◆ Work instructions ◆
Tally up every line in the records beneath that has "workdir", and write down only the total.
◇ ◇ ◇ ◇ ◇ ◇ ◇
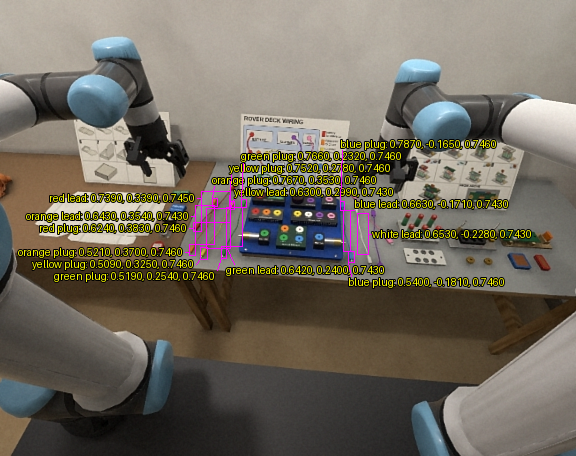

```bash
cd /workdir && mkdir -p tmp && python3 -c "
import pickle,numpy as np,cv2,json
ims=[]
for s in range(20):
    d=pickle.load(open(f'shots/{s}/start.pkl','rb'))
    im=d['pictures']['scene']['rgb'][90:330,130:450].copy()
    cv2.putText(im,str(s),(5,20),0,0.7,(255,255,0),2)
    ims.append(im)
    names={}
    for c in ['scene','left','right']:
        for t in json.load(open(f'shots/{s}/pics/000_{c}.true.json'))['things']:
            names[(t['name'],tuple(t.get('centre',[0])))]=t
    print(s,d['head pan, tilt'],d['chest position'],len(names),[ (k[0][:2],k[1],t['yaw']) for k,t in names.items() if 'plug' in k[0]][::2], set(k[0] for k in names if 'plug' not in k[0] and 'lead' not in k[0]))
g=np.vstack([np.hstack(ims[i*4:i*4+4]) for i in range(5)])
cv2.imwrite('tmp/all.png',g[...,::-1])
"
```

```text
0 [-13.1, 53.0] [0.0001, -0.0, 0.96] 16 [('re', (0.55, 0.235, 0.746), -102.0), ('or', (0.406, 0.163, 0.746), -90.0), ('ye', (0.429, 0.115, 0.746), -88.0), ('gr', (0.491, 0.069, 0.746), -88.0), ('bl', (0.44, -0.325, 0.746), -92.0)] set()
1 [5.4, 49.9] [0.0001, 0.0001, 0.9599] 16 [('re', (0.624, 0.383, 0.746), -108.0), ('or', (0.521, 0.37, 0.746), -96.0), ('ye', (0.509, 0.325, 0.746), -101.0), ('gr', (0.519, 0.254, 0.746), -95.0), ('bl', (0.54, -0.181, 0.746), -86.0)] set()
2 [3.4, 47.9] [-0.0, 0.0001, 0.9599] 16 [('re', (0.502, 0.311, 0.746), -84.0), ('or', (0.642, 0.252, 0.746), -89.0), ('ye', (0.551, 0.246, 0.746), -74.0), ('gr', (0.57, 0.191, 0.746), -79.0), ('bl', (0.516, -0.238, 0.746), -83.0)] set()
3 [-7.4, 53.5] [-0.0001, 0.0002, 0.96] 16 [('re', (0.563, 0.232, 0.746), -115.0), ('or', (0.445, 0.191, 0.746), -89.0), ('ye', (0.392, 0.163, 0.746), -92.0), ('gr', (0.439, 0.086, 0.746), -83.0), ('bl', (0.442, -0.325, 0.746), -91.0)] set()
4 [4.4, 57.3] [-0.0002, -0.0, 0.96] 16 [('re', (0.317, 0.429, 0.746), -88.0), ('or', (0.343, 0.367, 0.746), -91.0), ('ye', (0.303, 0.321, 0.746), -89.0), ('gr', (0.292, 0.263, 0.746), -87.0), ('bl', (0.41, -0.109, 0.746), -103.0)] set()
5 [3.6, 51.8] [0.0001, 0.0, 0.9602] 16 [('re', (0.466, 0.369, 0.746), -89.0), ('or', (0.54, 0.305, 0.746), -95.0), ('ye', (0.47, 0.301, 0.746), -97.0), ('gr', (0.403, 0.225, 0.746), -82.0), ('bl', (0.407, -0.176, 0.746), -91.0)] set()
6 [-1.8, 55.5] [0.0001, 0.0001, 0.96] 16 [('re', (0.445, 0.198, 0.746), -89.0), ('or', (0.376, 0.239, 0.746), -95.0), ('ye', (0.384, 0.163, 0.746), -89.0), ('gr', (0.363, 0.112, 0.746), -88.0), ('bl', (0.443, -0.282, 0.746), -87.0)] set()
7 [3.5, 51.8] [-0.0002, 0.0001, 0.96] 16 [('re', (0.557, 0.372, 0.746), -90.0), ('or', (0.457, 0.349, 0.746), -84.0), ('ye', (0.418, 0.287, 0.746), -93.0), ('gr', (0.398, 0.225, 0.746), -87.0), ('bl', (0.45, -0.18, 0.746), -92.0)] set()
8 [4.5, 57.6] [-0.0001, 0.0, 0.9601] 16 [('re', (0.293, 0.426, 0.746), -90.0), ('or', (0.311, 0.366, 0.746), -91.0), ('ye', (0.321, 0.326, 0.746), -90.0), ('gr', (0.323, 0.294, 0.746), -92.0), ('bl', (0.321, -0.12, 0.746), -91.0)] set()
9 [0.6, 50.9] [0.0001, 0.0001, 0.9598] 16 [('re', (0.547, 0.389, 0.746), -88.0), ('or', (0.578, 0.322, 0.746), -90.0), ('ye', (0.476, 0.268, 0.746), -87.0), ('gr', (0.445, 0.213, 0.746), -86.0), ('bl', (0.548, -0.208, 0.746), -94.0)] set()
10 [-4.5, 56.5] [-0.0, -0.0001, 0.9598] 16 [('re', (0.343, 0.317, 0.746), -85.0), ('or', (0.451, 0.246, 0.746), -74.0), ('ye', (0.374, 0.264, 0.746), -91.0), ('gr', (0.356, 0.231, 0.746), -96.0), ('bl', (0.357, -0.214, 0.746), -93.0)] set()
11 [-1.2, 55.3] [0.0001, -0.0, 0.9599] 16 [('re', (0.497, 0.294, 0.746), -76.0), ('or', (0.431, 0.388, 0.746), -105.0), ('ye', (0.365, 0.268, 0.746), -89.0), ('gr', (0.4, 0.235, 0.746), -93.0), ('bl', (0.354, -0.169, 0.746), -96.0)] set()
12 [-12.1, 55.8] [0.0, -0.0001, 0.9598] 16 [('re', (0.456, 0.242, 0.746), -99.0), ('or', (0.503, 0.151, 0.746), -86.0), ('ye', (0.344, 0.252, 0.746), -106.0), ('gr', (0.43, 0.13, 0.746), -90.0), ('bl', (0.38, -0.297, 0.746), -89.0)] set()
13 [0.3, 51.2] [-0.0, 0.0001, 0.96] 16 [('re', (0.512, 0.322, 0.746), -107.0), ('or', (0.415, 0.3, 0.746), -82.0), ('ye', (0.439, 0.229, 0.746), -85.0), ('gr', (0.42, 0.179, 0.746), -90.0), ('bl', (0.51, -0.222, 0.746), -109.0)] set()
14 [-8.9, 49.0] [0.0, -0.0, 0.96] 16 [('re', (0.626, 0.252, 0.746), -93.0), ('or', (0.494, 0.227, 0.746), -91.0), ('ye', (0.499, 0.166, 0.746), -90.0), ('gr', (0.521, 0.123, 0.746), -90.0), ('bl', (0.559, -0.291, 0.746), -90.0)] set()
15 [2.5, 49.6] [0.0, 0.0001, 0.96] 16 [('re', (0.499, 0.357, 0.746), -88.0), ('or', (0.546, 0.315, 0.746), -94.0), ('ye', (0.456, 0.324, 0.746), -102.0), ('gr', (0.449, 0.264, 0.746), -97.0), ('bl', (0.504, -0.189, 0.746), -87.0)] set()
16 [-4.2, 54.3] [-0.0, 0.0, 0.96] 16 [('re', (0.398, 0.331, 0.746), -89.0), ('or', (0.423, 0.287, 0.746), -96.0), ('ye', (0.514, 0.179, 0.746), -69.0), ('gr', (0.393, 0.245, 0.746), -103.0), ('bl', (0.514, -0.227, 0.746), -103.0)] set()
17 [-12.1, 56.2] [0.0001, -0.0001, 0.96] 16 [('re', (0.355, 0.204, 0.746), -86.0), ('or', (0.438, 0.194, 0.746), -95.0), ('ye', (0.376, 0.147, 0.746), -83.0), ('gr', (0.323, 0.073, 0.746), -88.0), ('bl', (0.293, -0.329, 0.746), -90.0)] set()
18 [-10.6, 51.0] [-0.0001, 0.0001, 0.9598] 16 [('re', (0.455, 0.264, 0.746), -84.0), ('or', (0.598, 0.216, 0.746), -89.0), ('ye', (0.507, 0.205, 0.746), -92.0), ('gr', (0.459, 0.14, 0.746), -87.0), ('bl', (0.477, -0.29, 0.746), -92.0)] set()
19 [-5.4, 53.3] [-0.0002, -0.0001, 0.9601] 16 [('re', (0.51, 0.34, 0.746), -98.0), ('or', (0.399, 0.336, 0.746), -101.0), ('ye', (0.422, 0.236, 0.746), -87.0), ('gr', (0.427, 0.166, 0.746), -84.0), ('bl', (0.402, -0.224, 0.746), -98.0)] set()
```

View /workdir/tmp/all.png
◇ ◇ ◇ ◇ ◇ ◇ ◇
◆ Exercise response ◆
2